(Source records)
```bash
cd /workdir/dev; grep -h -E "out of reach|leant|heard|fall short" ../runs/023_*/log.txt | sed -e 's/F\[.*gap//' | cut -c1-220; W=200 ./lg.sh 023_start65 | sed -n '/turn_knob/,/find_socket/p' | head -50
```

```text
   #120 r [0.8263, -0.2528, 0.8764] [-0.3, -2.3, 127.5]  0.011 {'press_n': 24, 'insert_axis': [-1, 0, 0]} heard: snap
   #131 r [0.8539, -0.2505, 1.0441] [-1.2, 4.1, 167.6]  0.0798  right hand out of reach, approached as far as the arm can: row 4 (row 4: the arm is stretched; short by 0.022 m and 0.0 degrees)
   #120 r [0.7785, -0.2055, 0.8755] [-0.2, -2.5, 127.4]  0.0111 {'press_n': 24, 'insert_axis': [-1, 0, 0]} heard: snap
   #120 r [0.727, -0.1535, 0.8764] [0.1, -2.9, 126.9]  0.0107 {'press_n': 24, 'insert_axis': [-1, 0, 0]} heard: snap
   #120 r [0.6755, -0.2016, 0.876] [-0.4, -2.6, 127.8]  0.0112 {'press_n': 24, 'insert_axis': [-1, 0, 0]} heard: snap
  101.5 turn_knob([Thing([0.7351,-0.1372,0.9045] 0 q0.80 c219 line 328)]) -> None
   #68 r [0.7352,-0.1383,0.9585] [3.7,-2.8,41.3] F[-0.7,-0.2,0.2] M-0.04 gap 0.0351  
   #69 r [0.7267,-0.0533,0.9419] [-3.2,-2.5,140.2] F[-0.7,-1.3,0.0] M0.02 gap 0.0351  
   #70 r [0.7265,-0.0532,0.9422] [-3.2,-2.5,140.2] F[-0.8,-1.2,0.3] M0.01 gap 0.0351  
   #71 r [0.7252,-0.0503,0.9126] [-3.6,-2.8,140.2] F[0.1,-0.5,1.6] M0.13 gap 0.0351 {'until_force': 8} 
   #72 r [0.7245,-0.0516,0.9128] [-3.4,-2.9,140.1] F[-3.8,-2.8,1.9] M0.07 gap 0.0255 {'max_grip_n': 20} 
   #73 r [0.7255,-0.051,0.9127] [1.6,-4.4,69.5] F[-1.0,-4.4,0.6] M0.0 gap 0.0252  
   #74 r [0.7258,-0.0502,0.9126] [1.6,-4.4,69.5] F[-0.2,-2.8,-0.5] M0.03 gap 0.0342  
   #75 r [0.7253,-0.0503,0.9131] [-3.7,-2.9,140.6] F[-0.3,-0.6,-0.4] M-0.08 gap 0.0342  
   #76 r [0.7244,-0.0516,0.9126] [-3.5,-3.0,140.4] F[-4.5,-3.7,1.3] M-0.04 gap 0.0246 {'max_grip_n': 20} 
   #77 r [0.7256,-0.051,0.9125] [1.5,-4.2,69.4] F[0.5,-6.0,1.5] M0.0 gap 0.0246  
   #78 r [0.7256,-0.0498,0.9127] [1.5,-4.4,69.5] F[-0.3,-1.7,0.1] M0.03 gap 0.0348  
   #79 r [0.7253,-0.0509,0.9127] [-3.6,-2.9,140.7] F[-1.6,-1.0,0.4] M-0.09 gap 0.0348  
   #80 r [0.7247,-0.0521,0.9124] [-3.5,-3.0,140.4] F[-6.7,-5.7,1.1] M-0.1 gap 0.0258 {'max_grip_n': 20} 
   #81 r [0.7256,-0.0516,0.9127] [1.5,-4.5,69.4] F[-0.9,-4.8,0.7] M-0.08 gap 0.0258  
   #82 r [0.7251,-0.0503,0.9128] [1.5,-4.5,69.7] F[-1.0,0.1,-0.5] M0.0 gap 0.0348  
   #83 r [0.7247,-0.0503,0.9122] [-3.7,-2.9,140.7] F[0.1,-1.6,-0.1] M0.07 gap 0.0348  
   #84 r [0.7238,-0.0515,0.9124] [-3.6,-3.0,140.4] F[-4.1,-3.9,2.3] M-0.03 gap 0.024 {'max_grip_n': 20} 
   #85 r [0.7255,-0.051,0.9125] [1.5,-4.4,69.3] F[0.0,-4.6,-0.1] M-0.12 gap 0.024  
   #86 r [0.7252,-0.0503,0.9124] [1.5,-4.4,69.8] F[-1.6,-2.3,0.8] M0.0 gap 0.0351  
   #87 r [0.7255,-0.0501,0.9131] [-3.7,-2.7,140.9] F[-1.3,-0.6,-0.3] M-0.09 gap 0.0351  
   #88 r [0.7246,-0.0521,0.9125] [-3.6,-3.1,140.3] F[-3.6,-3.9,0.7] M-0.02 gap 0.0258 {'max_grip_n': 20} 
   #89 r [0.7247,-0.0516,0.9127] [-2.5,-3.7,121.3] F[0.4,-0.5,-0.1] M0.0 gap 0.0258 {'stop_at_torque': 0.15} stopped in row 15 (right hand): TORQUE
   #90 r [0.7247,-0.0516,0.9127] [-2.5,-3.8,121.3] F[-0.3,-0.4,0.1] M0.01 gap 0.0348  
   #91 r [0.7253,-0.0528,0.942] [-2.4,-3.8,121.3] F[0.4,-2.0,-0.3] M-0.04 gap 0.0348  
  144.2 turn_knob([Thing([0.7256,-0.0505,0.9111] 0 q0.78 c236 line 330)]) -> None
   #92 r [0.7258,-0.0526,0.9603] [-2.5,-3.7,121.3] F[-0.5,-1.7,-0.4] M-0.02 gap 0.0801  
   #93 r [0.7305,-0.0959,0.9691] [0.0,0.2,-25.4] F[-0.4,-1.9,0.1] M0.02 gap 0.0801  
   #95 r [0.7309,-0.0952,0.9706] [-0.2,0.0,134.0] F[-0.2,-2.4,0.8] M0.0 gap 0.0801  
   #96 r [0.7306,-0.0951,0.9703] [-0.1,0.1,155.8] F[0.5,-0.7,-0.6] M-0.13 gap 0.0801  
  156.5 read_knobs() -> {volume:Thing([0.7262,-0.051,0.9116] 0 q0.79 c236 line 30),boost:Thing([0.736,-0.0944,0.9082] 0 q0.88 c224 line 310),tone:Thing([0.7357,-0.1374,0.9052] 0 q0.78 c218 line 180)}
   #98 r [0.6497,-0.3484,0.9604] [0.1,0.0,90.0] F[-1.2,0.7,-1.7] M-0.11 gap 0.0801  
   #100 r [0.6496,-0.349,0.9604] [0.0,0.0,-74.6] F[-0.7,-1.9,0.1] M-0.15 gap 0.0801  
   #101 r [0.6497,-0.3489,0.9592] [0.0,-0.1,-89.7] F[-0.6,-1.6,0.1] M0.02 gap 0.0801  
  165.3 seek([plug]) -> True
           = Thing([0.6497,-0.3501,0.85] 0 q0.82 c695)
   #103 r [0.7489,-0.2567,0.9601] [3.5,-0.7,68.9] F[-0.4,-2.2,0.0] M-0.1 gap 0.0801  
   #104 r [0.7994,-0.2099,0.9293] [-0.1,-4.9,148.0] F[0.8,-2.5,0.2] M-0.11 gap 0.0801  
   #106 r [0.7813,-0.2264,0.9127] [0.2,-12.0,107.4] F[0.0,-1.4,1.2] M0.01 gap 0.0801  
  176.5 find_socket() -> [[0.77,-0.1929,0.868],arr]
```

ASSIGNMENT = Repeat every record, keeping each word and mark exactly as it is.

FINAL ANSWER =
```bash
cd /workdir/dev; grep -h -E "out of reach|leant|heard|fall short" ../runs/023_*/log.txt | sed -e 's/F\[.*gap//' | cut -c1-220; W=200 ./lg.sh 023_start65 | sed -n '/turn_knob/,/find_socket/p' | head -50
```

```text
   #120 r [0.8263, -0.2528, 0.8764] [-0.3, -2.3, 127.5]  0.011 {'press_n': 24, 'insert_axis': [-1, 0, 0]} heard: snap
   #131 r [0.8539, -0.2505, 1.0441] [-1.2, 4.1, 167.6]  0.0798  right hand out of reach, approached as far as the arm can: row 4 (row 4: the arm is stretched; short by 0.022 m and 0.0 degrees)
   #120 r [0.7785, -0.2055, 0.8755] [-0.2, -2.5, 127.4]  0.0111 {'press_n': 24, 'insert_axis': [-1, 0, 0]} heard: snap
   #120 r [0.727, -0.1535, 0.8764] [0.1, -2.9, 126.9]  0.0107 {'press_n': 24, 'insert_axis': [-1, 0, 0]} heard: snap
   #120 r [0.6755, -0.2016, 0.876] [-0.4, -2.6, 127.8]  0.0112 {'press_n': 24, 'insert_axis': [-1, 0, 0]} heard: snap
  101.5 turn_knob([Thing([0.7351,-0.1372,0.9045] 0 q0.80 c219 line 328)]) -> None
   #68 r [0.7352,-0.1383,0.9585] [3.7,-2.8,41.3] F[-0.7,-0.2,0.2] M-0.04 gap 0.0351  
   #69 r [0.7267,-0.0533,0.9419] [-3.2,-2.5,140.2] F[-0.7,-1.3,0.0] M0.02 gap 0.0351  
   #70 r [0.7265,-0.0532,0.9422] [-3.2,-2.5,140.2] F[-0.8,-1.2,0.3] M0.01 gap 0.0351  
   #71 r [0.7252,-0.0503,0.9126] [-3.6,-2.8,140.2] F[0.1,-0.5,1.6] M0.13 gap 0.0351 {'until_force': 8} 
   #72 r [0.7245,-0.0516,0.9128] [-3.4,-2.9,140.1] F[-3.8,-2.8,1.9] M0.07 gap 0.0255 {'max_grip_n': 20} 
   #73 r [0.7255,-0.051,0.9127] [1.6,-4.4,69.5] F[-1.0,-4.4,0.6] M0.0 gap 0.0252  
   #74 r [0.7258,-0.0502,0.9126] [1.6,-4.4,69.5] F[-0.2,-2.8,-0.5] M0.03 gap 0.0342  
   #75 r [0.7253,-0.0503,0.9131] [-3.7,-2.9,140.6] F[-0.3,-0.6,-0.4] M-0.08 gap 0.0342  
   #76 r [0.7244,-0.0516,0.9126] [-3.5,-3.0,140.4] F[-4.5,-3.7,1.3] M-0.04 gap 0.0246 {'max_grip_n': 20} 
   #77 r [0.7256,-0.051,0.9125] [1.5,-4.2,69.4] F[0.5,-6.0,1.5] M0.0 gap 0.0246  
   #78 r [0.7256,-0.0498,0.9127] [1.5,-4.4,69.5] F[-0.3,-1.7,0.1] M0.03 gap 0.0348  
   #79 r [0.7253,-0.0509,0.9127] [-3.6,-2.9,140.7] F[-1.6,-1.0,0.4] M-0.09 gap 0.0348  
   #80 r [0.7247,-0.0521,0.9124] [-3.5,-3.0,140.4] F[-6.7,-5.7,1.1] M-0.1 gap 0.0258 {'max_grip_n': 20} 
   #81 r [0.7256,-0.0516,0.9127] [1.5,-4.5,69.4] F[-0.9,-4.8,0.7] M-0.08 gap 0.0258  
   #82 r [0.7251,-0.0503,0.9128] [1.5,-4.5,69.7] F[-1.0,0.1,-0.5] M0.0 gap 0.0348  
   #83 r [0.7247,-0.0503,0.9122] [-3.7,-2.9,140.7] F[0.1,-1.6,-0.1] M0.07 gap 0.0348  
   #84 r [0.7238,-0.0515,0.9124] [-3.6,-3.0,140.4] F[-4.1,-3.9,2.3] M-0.03 gap 0.024 {'max_grip_n': 20} 
   #85 r [0.7255,-0.051,0.9125] [1.5,-4.4,69.3] F[0.0,-4.6,-0.1] M-0.12 gap 0.024  
   #86 r [0.7252,-0.0503,0.9124] [1.5,-4.4,69.8] F[-1.6,-2.3,0.8] M0.0 gap 0.0351  
   #87 r [0.7255,-0.0501,0.9131] [-3.7,-2.7,140.9] F[-1.3,-0.6,-0.3] M-0.09 gap 0.0351  
   #88 r [0.7246,-0.0521,0.9125] [-3.6,-3.1,140.3] F[-3.6,-3.9,0.7] M-0.02 gap 0.0258 {'max_grip_n': 20} 
   #89 r [0.7247,-0.0516,0.9127] [-2.5,-3.7,121.3] F[0.4,-0.5,-0.1] M0.0 gap 0.0258 {'stop_at_torque': 0.15} stopped in row 15 (right hand): TORQUE
   #90 r [0.7247,-0.0516,0.9127] [-2.5,-3.8,121.3] F[-0.3,-0.4,0.1] M0.01 gap 0.0348  
   #91 r [0.7253,-0.0528,0.942] [-2.4,-3.8,121.3] F[0.4,-2.0,-0.3] M-0.04 gap 0.0348  
  144.2 turn_knob([Thing([0.7256,-0.0505,0.9111] 0 q0.78 c236 line 330)]) -> None
   #92 r [0.7258,-0.0526,0.9603] [-2.5,-3.7,121.3] F[-0.5,-1.7,-0.4] M-0.02 gap 0.0801  
   #93 r [0.7305,-0.0959,0.9691] [0.0,0.2,-25.4] F[-0.4,-1.9,0.1] M0.02 gap 0.0801  
   #95 r [0.7309,-0.0952,0.9706] [-0.2,0.0,134.0] F[-0.2,-2.4,0.8] M0.0 gap 0.0801  
   #96 r [0.7306,-0.0951,0.9703] [-0.1,0.1,155.8] F[0.5,-0.7,-0.6] M-0.13 gap 0.0801  
  156.5 read_knobs() -> {volume:Thing([0.7262,-0.051,0.9116] 0 q0.79 c236 line 30),boost:Thing([0.736,-0.0944,0.9082] 0 q0.88 c224 line 310),tone:Thing([0.7357,-0.1374,0.9052] 0 q0.78 c218 line 180)}
   #98 r [0.6497,-0.3484,0.9604] [0.1,0.0,90.0] F[-1.2,0.7,-1.7] M-0.11 gap 0.0801  
   #100 r [0.6496,-0.349,0.9604] [0.0,0.0,-74.6] F[-0.7,-1.9,0.1] M-0.15 gap 0.0801  
   #101 r [0.6497,-0.3489,0.9592] [0.0,-0.1,-89.7] F[-0.6,-1.6,0.1] M0.02 gap 0.0801  
  165.3 seek([plug]) -> True
           = Thing([0.6497,-0.3501,0.85] 0 q0.82 c695)
   #103 r [0.7489,-0.2567,0.9601] [3.5,-0.7,68.9] F[-0.4,-2.2,0.0] M-0.1 gap 0.0801  
   #104 r [0.7994,-0.2099,0.9293] [-0.1,-4.9,148.0] F[0.8,-2.5,0.2] M-0.11 gap 0.0801  
   #106 r [0.7813,-0.2264,0.9127] [0.2,-12.0,107.4] F[0.0,-1.4,1.2] M0.01 gap 0.0801  
  176.5 find_socket() -> [[0.77,-0.1929,0.868],arr]
```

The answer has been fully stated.